"Oświęim" steht auf dem Schild auf der Innenseite des Busses, der um 7.10 Uhr im winterlichen Morgengrauen aus Krakau losfährt. Aber Oświęim, diese südpolnische Stadt mit ihren rund 38.000 Einwohnern 50 Kilometer weiter westlich, ist gar nicht das eigentliche Ziel der verschlafenen, in Daunenmänteln verpackte Touristen, die sich da frühmorgens auf die Fahrt gemacht haben durch im Nebel liegende polnische Landschaften, die draußen vor dem Busfenster vorbeiziehen: graue Wohnkomplexe, schmucklose Häuschen, kahle Bäume und viel Wald. "Kontaminierte Landschaften" muss man denken, wenn man zum Beispiel Bücher des österreichischen Schriftstellers und Polen-Experten Martin Pollack gelesen hat, der diesen Begriff für Landstriche im Nachkriegseuropa geprägt hat, die grauenvolle Geheimnisse unter sich begraben haben.

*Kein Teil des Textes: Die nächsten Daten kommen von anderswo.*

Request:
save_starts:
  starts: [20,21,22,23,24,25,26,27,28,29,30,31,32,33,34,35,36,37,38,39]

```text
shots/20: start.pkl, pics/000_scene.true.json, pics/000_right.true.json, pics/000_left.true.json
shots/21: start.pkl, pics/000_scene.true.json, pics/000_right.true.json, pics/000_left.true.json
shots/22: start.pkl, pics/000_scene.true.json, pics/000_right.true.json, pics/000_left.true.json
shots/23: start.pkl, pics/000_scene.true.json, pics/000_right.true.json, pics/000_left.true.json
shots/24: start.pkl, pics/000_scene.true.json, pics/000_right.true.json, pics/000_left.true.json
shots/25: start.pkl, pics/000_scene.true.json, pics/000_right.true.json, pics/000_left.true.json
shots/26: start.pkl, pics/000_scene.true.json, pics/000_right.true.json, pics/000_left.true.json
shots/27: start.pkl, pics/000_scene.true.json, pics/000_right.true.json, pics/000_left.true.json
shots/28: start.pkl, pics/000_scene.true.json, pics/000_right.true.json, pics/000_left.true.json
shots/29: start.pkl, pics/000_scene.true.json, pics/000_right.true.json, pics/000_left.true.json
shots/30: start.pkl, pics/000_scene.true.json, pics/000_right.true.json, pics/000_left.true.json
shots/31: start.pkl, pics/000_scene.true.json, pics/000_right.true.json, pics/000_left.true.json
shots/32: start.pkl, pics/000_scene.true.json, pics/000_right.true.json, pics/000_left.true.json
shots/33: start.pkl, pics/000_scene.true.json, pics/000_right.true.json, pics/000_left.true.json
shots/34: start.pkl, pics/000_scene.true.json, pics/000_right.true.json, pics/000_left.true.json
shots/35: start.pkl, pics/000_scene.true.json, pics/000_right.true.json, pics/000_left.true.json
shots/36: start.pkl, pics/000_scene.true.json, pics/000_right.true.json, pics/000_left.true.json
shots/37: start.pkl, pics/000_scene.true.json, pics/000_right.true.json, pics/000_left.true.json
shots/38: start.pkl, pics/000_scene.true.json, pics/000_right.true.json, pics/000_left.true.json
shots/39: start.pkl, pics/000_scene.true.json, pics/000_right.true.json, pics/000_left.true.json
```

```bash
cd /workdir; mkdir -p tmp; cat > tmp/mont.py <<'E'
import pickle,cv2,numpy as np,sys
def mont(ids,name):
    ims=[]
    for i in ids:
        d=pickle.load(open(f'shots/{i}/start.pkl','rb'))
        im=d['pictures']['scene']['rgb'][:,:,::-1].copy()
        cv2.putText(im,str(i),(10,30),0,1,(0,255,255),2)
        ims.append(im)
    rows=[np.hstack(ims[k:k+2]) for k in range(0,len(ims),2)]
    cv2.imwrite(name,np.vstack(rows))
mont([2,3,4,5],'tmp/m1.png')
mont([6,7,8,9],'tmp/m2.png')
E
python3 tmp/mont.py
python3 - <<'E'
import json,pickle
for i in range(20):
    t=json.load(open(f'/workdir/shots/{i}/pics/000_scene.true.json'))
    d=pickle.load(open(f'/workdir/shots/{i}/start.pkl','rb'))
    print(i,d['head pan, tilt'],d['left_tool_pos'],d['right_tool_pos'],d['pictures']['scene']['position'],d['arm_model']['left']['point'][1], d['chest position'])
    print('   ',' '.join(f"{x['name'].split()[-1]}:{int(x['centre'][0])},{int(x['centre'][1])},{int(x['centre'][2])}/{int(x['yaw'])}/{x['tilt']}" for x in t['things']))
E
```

Der SS-Wachturm im ehemaligen KZ Auschwitz-Birkenau, auch bekannt als das "Todestor".
Foto: EPA

"Kontaminierte Landschaften" muss man aber auch denken, weil hier im Bus alle wissen, wohin die Reise geht. "Oświęim" steht knapp eineinhalb Stunden später noch einmal auf einem Schild, an dem der Bus abbiegt, aber darunter groß der deutsche Name der Stadt, der das eigentliche Ziel dieser Reise ist: Auschwitz. Da sind wir schon fast da, an dem Ort, der weltweit zum Symbol für das größtmögliche Grauen, für die menschliche Katastrophe schlechthin geworden ist und für den Massenmord an unzähligen Menschen, den Genozid an Millionen Juden, steht.

Zwei Millionen Touristen

Wer Mitte Jänner in Auschwitz aus dem Bus steigt und über den Parkplatz in Richtung Museum geht, ist angespannt, weil jeder ein Bild von diesem Ort in sich trägt. Obwohl viele Menschengruppen herumstehen und auf ihren Slot zum Einlass in die Gedenkstätte warten, ist es gespenstisch still, sogar eine Jugendgruppe aus Italien steht schweigend beisammen. Rund zwei Millionen Touristen kommen jährlich hierher, um das KZ Auschwitz I und das KZ Auschwitz-Birkenau zu besuchen – die ehemaligen Konzentrationslager, deren Befreiung durch die Rote Armee am 27. Jänner 75 Jahre zurückliegen wird.

Wer heute eine Reise nach Auschwitz plant, bucht sie wahrscheinlich im Internet. Es steht eine Besichtigung, die dreieinhalb Stunden dauert, oder eine Sechs- Stunden-Study-Tour zur Auswahl. "Der mobile TAN für Ihre Zahlung bei visit.auschwitz.org lautet", Code eingeben, Bestätigung eingeben, alles funktioniert reibungslos. Ein Museum, durch dessen Gelände täglich bis zu 8000 Leute geschleust werden, ist gut organisiert: Zu große Taschen müssen in einem Pavillon abgegeben werden, dann geht es durch die Röntgenschleuse und schließlich in einen Raum, wo nach Desinfektionsmittel riechende Kopfhörer ausgeteilt werden samt kleinen Funkgeräten, die man sich umhängt. Auf dem Barcode der Internetbestätigung ist auch die gewünschte Sprache für die Tour vermerkt, die dann in Form eines Stickers auf den Jacken und Mäntel der Besucher landet.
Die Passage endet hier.